Currently, $8 billion in loan guarantees is available for fossil energy projects that reduce carbon emissions, including carbon capture and storage. “Carbon capture we’re very interested in. Obviously capture from traditional coal or natural gas plants, geologic storage, enhanced oil recovery, but also carbon capture in saleable products like asphalt,” Joseph Marhamati, Program Management Analyst with the DOE Loan Program Office, explained. No guarantees have been awarded under first round of the fossil energy solicitation, the final submission date for which was May 31, 2014.

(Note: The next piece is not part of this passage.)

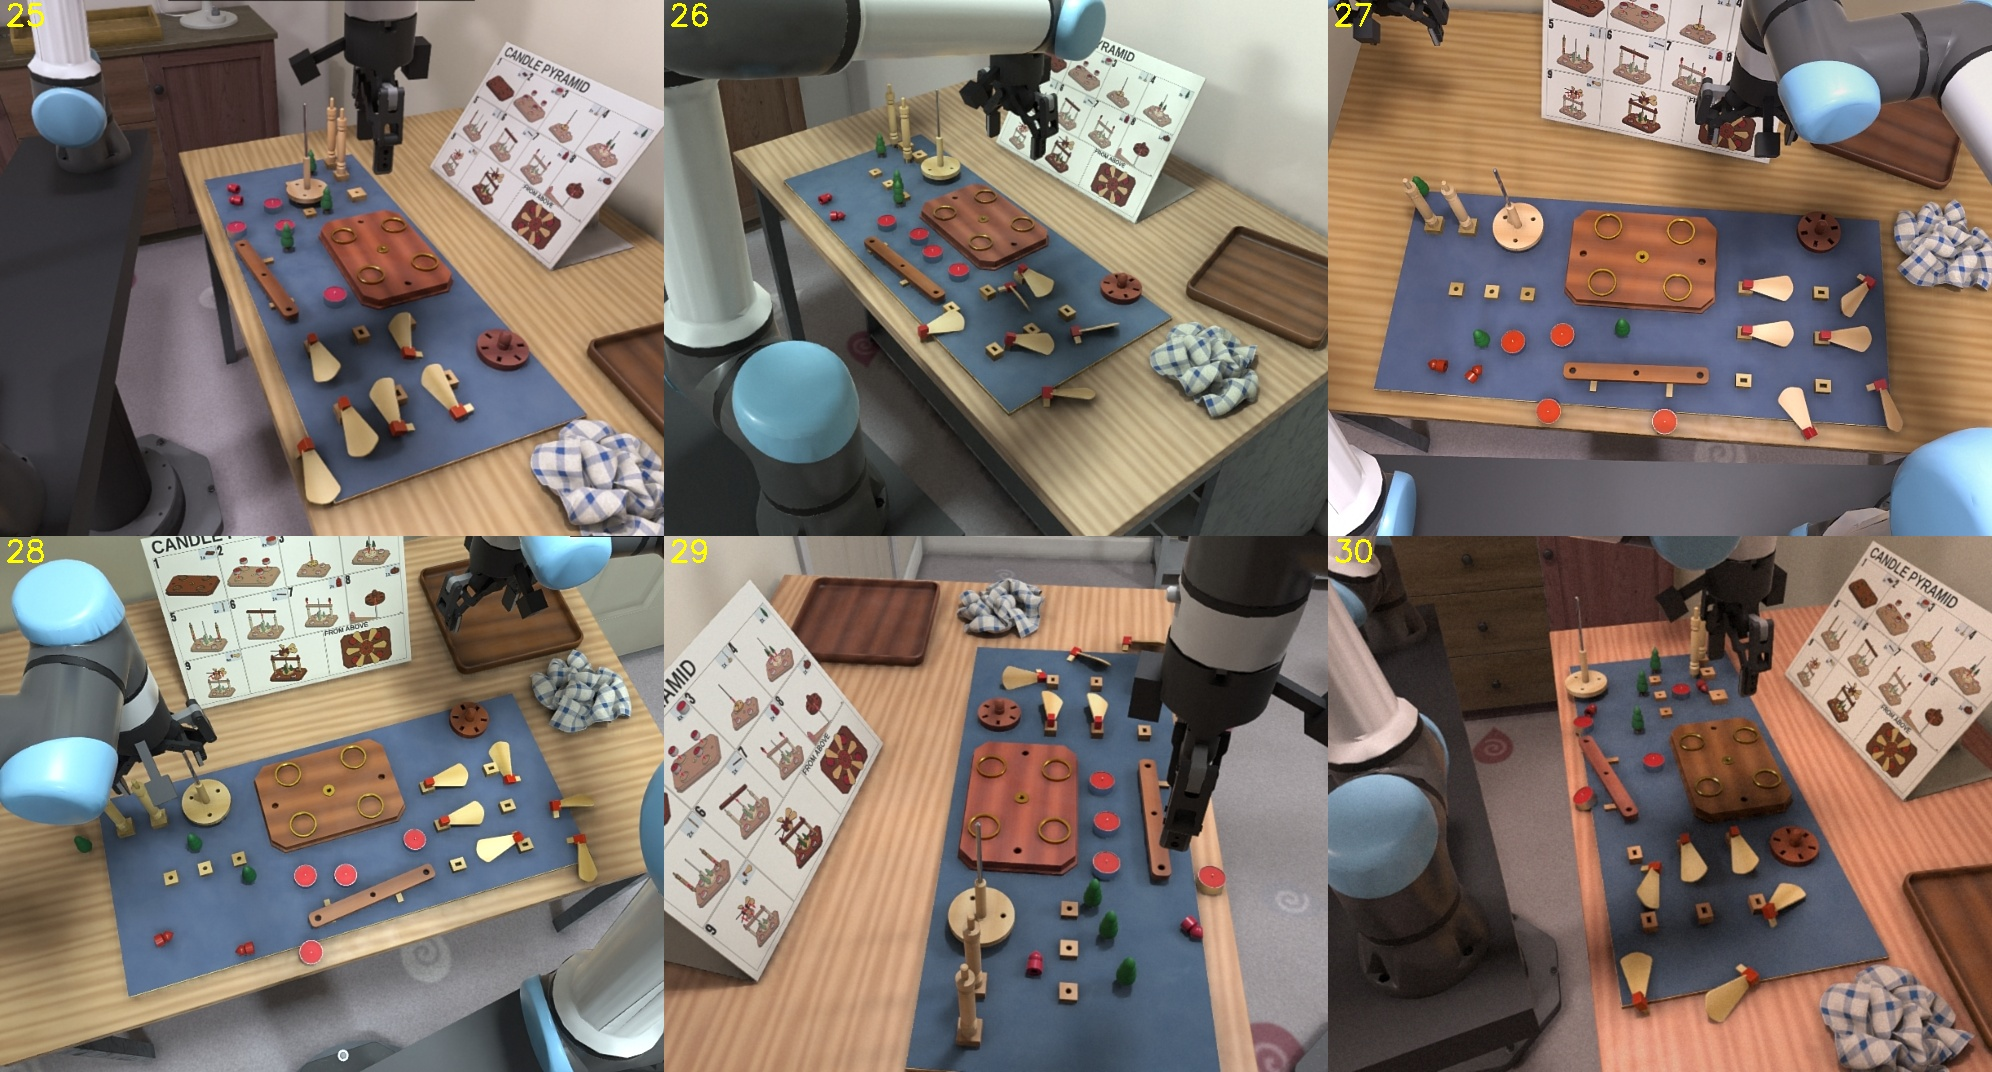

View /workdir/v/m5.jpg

A second round of solicitations is ongoing and “Part I” application submissions are being accepted until Oct. 31, 2015. After the Part I deadline, the applications will be assessed and qualifying projects may be asked to submit a Part II application, which would be due by Feb. 28, 2016. “We are seeing a lot of interest in the solicitations. We haven’t seen any of the applicants right now get to the point of a conditional commitment yet because a lot of the applicants are still in the pipeline and we’re still working through due diligence and things like that. We expect to see a lot of activity, but right now we’re just seeing a lot of applications come in in response to the solicitations,” Schneir said.